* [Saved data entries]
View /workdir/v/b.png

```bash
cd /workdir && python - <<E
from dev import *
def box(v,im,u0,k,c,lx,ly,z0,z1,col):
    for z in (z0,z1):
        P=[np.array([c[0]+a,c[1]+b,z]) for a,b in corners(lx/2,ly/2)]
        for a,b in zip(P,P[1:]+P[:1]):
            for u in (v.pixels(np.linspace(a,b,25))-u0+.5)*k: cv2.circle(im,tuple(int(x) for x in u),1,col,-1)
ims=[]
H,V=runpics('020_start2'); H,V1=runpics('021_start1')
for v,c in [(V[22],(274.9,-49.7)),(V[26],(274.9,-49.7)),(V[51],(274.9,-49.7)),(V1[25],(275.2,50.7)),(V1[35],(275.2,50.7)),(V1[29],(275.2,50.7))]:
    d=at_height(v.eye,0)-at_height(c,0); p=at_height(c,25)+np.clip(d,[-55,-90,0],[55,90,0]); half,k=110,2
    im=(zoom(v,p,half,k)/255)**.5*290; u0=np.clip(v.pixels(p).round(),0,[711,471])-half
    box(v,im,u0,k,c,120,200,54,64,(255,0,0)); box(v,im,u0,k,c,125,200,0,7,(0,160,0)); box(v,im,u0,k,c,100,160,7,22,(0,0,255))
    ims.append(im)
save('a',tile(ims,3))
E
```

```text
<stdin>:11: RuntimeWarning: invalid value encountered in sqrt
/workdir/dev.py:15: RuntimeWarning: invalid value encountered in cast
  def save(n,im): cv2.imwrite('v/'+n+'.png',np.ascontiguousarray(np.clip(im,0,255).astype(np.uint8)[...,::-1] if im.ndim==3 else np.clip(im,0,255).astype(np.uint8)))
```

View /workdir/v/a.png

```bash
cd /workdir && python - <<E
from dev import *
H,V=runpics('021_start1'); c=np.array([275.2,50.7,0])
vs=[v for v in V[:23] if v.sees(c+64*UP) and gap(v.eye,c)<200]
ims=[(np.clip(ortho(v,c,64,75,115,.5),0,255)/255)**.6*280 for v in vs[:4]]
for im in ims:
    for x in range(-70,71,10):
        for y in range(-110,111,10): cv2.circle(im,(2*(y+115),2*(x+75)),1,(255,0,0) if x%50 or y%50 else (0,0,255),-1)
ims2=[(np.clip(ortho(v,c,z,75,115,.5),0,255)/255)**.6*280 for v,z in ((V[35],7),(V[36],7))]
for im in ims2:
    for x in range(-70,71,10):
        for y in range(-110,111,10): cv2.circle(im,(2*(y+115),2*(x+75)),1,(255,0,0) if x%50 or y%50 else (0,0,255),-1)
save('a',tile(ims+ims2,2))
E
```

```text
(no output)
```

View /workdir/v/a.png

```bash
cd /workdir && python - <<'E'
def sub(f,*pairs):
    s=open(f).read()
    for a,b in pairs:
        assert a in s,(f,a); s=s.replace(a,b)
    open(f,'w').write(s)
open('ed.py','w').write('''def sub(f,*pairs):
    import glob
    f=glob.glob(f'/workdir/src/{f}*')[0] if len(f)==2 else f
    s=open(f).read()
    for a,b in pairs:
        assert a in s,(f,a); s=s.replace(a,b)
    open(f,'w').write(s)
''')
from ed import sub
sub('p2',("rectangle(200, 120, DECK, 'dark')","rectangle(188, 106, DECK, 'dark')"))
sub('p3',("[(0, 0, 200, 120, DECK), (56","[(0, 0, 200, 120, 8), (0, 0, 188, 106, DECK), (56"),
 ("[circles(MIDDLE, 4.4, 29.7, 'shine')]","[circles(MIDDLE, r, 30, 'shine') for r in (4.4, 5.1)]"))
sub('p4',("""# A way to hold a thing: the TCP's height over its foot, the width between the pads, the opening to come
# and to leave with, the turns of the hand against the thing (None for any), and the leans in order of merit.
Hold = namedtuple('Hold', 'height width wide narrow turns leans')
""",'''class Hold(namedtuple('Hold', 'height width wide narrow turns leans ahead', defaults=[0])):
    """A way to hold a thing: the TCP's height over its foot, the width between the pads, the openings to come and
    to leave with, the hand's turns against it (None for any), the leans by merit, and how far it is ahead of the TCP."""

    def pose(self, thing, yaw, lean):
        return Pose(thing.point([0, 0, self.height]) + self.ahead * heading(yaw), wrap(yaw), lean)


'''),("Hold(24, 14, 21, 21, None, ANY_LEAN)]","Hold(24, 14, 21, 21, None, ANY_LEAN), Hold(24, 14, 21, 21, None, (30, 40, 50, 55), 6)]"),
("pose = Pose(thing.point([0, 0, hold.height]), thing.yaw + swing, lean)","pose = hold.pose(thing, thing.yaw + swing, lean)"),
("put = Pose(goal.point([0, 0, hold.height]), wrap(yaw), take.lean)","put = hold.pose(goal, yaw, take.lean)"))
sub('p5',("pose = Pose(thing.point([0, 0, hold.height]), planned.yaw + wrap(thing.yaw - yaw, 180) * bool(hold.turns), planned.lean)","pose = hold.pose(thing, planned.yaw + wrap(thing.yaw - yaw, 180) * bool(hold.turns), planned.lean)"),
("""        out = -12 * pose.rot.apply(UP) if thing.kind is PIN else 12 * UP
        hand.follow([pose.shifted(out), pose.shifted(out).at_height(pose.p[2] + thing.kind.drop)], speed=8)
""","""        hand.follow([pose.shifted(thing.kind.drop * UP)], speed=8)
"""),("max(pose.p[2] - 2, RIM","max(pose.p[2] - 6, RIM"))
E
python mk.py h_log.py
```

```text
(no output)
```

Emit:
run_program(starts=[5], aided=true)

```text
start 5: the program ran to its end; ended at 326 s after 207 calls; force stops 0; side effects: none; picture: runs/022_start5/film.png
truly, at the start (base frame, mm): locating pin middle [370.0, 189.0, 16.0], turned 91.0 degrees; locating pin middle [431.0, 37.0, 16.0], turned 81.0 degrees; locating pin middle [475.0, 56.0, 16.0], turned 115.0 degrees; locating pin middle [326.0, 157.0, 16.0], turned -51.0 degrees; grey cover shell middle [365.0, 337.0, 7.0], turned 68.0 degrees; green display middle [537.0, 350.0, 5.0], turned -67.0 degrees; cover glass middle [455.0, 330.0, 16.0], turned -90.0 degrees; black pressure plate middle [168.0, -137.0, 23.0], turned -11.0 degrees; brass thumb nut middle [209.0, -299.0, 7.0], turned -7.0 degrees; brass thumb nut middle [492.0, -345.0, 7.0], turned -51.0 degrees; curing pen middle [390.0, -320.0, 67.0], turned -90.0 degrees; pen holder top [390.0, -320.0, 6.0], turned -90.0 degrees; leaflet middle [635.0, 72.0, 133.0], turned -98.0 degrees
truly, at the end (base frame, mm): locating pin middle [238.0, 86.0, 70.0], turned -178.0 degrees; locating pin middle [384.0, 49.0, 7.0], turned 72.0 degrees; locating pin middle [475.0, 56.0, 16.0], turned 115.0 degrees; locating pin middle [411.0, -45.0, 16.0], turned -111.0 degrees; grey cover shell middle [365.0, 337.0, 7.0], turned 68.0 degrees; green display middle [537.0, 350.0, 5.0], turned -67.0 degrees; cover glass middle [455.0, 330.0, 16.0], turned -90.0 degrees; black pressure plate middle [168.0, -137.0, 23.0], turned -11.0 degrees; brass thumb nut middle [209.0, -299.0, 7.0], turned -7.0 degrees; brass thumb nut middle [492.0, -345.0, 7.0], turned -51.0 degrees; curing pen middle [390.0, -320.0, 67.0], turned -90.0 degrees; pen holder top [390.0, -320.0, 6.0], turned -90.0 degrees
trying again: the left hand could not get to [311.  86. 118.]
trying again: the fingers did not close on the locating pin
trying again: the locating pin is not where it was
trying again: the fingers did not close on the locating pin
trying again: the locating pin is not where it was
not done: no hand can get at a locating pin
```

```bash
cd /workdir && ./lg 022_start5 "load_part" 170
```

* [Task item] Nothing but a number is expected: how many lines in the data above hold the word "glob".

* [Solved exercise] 2